Department of Information Engineering (DINFO), University of Firenze, Via di Santa Marta 3, 50139 Firenze, Italy.
National Research Council-Institute of Biometeorology (CNR-IBIMET), Via Caproni 8, 50145 Firenze, Italy.
Sensors (Basel). 2018 Aug 28;18(9):2843. doi: 10.3390/s18092843.

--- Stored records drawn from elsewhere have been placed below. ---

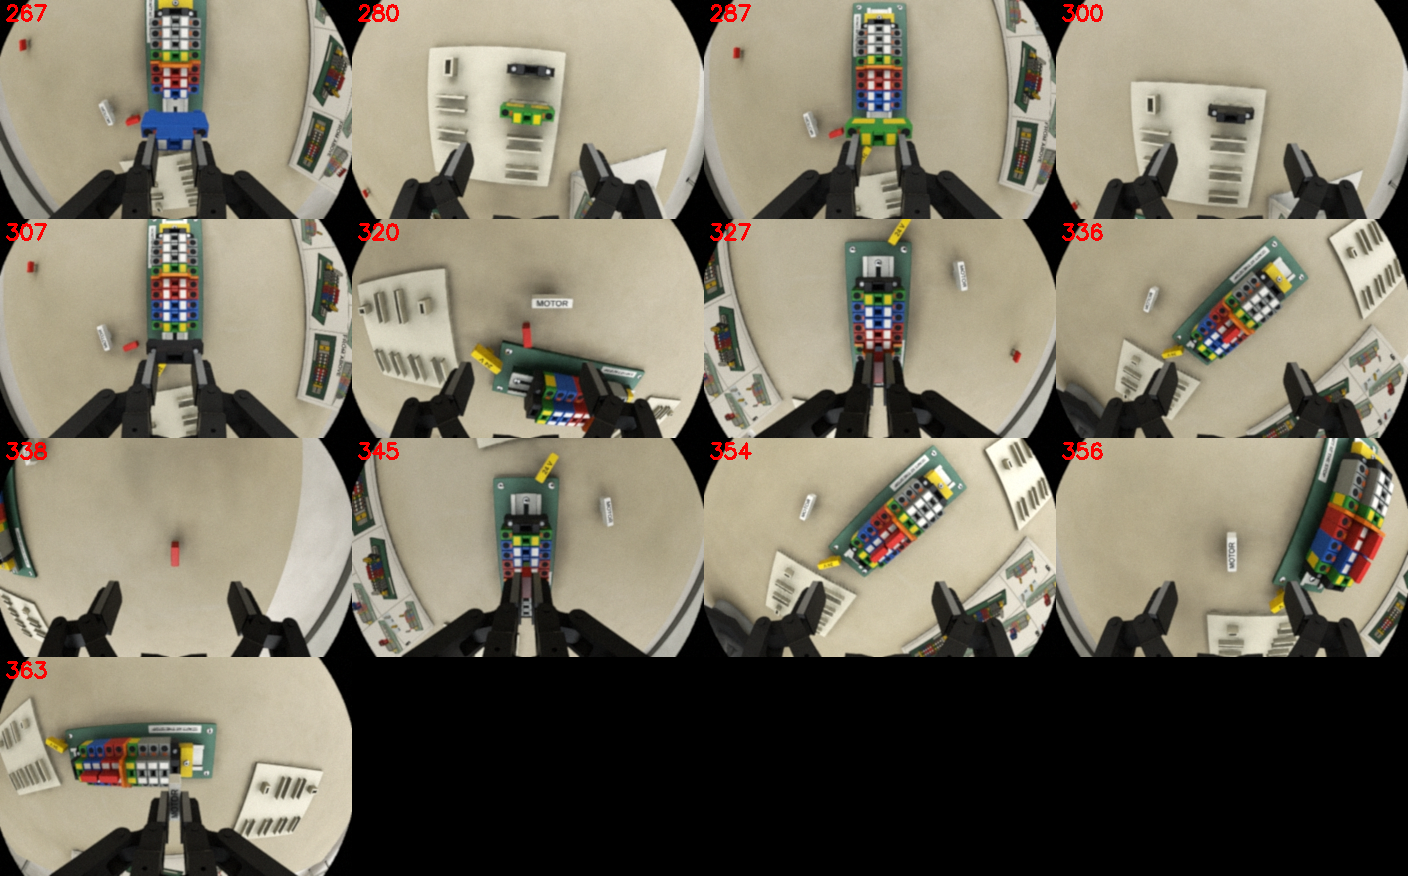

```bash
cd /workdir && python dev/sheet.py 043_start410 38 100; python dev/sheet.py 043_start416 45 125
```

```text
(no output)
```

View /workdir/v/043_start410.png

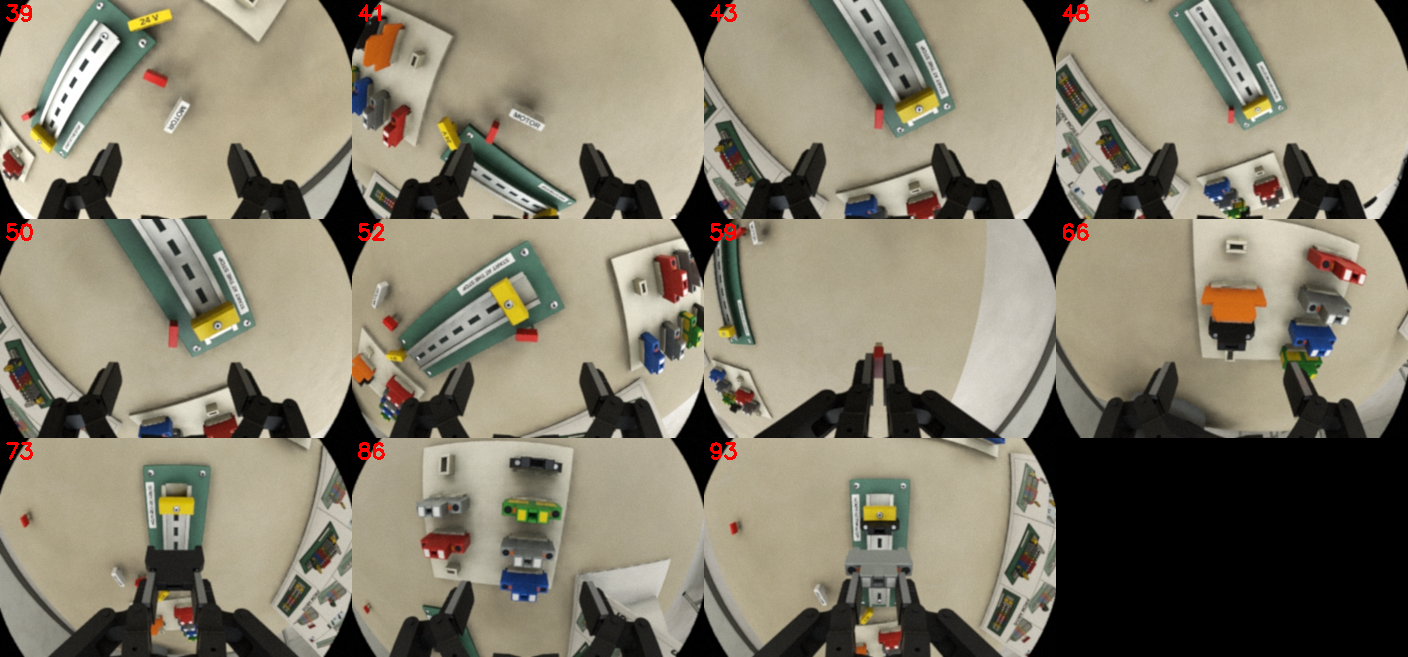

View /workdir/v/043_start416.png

A low-cost air quality station has been developed for real-time monitoring of main atmospheric pollutants. Sensors for CO, CO₂, NO₂, O₃, VOC, PM and PM were integrated on an Arduino Shield compatible board. As concerns PM and PM sensors, the station underwent a laboratory calibration and later a field validation. Laboratory calibration has been carried out at the headquarters of CNR-IBIMET in Florence (Italy) against a TSI DustTrak reference instrument. A MATLAB procedure, implementing advanced mathematical techniques to detect possible complex non-linear relationships between sensor signals and reference data, has been developed and implemented to accomplish the laboratory calibration. Field validation has been performed across a full "heating season" (1 November 2016 to 15 April 2017) by co-locating the station at a road site in Florence where an official fixed air quality station was in operation. Both calibration and validation processes returned fine scores, in most cases better than those achieved for similar systems in the literature. During field validation, in particular, for PM and PM mean biases of 0.036 and 0.598 µg/m³, RMSE of 4.056 and 6.084 µg/m³, and R² of 0.909 and 0.957 were achieved, respectively. Robustness of the developed station, seamless deployed through a five and a half month outdoor campaign without registering sensor failures or drifts, is a further key point.
已开发出一种低成本空气质量监测站,用于实时监测主要大气污染物。CO、CO₂、NO₂、O₃、VOC、PM 和 PM 传感器集成在一个与 Arduino Shield 兼容的电路板上。就 PM 和 PM 传感器而言,该站经过了实验室校准和随后的现场验证。实验室校准在意大利佛罗伦萨的 CNR-IBIMET 总部进行,使用 TSI DustTrak 参考仪器进行。开发并实施了一个 MATLAB 程序,该程序采用先进的数学技术来检测传感器信号与参考数据之间可能存在的复杂非线性关系,以完成实验室校准。现场验证在整个“供暖季”(2016 年 11 月 1 日至 2017 年 4 月 15 日)进行,将该站与佛罗伦萨的一个道路站点并置,该站点设有一个官方固定空气质量监测站在运行。在大多数情况下,校准和验证过程的得分都很好,优于文献中类似系统的得分。特别是在现场验证期间,对于 PM 和 PM 的平均偏差分别为 0.036 和 0.598 µg/m³,RMSE 分别为 4.056 和 6.084 µg/m³,R² 分别为 0.909 和 0.957。该开发的监测站的稳健性是另一个关键点,该监测站在长达五个半月的户外测试中无缝部署,没有记录到传感器故障或漂移。